Colombia's economy in general and in Latin America is undergoing a crisis of recession which has led to the liquidation or disappearance of several companies in all sectors within it. For a variety of factors, one of the most affected countries is Colombia. In particular, Cali has been affected by this process that has led to a dangerous increase in unemployment rates. Although the effects of the crisis have been felt in all companies, those most affected are small and medium-sized companies that lack the resources or infrastructure to undertake improvement programs that allow them to survive.
The model proposed in this paper aims to improve the operational efficiency of enterprises through the use of groups or teams, made up of people working in the various areas where improvement opportunities
are identified. These groups are trained by the managers or supervisors in simple techniques of teamwork, identification, analysis and problem-solving and decision making. The operational efficiency of a machine, area or section is defined as the value of the gross contribution margin per unit that unit of time.
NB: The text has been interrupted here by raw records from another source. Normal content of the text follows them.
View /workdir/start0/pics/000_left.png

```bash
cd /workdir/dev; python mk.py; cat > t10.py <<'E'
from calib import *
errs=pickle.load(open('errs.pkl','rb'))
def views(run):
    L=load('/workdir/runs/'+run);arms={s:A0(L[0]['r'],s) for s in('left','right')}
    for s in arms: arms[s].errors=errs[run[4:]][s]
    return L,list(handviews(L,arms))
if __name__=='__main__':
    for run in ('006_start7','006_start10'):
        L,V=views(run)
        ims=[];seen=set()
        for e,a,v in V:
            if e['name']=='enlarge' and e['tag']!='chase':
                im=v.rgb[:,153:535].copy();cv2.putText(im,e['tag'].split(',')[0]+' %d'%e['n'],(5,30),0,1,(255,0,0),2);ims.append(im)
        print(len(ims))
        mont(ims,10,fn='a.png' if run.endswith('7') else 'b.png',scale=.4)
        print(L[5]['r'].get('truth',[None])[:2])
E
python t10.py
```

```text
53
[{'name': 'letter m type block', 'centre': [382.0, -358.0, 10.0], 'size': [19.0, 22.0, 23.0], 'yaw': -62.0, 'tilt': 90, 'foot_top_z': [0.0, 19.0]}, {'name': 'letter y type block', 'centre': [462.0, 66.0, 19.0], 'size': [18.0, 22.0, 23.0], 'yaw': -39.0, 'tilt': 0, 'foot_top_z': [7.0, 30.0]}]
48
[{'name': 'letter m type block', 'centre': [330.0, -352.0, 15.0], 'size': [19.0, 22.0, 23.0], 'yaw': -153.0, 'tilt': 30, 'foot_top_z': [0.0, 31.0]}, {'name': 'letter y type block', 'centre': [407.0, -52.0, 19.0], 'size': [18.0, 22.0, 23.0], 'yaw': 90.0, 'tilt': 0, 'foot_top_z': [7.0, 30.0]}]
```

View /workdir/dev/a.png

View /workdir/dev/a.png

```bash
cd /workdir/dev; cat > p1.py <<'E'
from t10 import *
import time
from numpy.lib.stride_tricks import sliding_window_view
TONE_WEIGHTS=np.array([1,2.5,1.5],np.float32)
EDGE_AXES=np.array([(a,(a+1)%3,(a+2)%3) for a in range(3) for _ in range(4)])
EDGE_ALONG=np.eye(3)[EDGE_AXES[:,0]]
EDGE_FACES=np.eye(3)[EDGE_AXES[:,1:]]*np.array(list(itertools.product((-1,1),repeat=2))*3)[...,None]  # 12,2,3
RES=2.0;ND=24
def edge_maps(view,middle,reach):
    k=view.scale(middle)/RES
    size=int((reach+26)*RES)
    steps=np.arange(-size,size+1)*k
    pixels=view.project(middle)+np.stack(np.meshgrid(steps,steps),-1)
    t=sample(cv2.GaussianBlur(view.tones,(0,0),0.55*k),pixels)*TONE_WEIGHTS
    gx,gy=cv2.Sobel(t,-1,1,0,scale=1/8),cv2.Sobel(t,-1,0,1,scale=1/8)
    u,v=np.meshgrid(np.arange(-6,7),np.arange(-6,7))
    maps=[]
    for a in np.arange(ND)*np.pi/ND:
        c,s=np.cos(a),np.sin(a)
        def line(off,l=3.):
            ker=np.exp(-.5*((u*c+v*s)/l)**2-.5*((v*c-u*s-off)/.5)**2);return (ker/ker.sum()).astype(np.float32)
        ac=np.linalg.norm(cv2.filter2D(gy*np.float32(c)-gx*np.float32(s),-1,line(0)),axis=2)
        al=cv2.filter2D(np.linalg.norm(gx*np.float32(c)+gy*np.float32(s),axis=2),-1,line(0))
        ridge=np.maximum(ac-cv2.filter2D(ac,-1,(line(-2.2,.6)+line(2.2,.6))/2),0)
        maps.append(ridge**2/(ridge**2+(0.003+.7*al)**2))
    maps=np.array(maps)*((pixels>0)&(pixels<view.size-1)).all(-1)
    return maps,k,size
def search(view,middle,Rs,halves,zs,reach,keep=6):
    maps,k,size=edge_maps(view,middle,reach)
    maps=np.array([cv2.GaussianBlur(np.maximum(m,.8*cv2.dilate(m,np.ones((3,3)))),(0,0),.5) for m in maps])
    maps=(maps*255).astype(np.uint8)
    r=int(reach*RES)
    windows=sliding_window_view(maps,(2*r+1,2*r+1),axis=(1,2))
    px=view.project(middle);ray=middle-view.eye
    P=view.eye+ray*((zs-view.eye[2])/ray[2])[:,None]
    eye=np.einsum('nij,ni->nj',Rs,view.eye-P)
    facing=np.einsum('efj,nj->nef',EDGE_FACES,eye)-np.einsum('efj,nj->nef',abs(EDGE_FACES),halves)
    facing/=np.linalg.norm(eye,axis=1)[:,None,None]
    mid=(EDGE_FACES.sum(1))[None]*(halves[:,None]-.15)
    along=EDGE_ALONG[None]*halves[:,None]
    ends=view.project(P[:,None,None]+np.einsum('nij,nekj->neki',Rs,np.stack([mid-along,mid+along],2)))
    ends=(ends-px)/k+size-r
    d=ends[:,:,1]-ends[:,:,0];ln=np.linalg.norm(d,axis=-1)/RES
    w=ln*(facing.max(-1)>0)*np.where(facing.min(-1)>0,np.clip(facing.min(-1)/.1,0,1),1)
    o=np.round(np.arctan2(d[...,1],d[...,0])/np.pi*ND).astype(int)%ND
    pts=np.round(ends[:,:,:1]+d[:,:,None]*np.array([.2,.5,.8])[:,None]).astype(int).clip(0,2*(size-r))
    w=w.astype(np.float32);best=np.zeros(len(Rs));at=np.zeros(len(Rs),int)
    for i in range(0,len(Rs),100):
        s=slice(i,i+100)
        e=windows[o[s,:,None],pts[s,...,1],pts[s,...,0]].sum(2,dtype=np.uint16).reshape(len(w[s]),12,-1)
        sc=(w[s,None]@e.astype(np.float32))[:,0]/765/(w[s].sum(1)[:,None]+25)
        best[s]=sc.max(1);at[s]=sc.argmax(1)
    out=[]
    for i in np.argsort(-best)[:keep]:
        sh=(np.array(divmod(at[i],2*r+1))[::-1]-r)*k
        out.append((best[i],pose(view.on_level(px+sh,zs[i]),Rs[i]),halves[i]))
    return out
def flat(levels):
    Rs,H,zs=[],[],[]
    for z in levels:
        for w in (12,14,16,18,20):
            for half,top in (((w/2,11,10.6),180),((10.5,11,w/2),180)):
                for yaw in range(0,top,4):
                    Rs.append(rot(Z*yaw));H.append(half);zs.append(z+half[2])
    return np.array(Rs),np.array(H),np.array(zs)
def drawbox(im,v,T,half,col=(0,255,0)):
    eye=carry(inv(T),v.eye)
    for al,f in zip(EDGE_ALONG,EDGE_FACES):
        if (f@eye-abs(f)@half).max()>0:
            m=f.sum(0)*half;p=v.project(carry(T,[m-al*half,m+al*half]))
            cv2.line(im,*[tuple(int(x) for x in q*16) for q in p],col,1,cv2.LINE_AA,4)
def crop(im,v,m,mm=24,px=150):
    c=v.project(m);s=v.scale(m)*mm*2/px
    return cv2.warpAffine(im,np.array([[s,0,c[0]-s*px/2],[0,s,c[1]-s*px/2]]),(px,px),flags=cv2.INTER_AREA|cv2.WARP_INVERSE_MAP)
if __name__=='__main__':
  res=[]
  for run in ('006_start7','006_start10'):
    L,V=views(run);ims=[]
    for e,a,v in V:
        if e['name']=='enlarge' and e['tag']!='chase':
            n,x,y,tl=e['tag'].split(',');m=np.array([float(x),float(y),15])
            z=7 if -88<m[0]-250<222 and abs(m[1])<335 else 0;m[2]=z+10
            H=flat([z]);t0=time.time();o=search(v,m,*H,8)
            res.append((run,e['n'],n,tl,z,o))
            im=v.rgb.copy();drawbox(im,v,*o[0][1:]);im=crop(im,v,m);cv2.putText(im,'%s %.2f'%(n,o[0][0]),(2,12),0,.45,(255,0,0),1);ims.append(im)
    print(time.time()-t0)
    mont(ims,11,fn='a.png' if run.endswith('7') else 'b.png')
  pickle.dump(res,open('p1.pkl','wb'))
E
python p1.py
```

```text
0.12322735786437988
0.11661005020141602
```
This margin is simply the difference between the value of units produced and the direct costs of materials and labor employees. The group's aim is to identify the factors of the machine, area or section that affect this variable and start working in which Pareto dominate the causes that affect it in order to maximize this efficiency. It is easy to see that the factors affecting this variable is the waste of materials, machinery downtime and operating speed of them. It is necessary therefore to have a checklist that allows us to analyze these factors to construct a Pareto tell us which of them work. It will be necessary also to have references or benchmarks that allow us to know how far we can improve and what goals we must achieve. The work groups or teams is to identify the causes that influence the key factors affecting the efficiency and identify actions for improvement.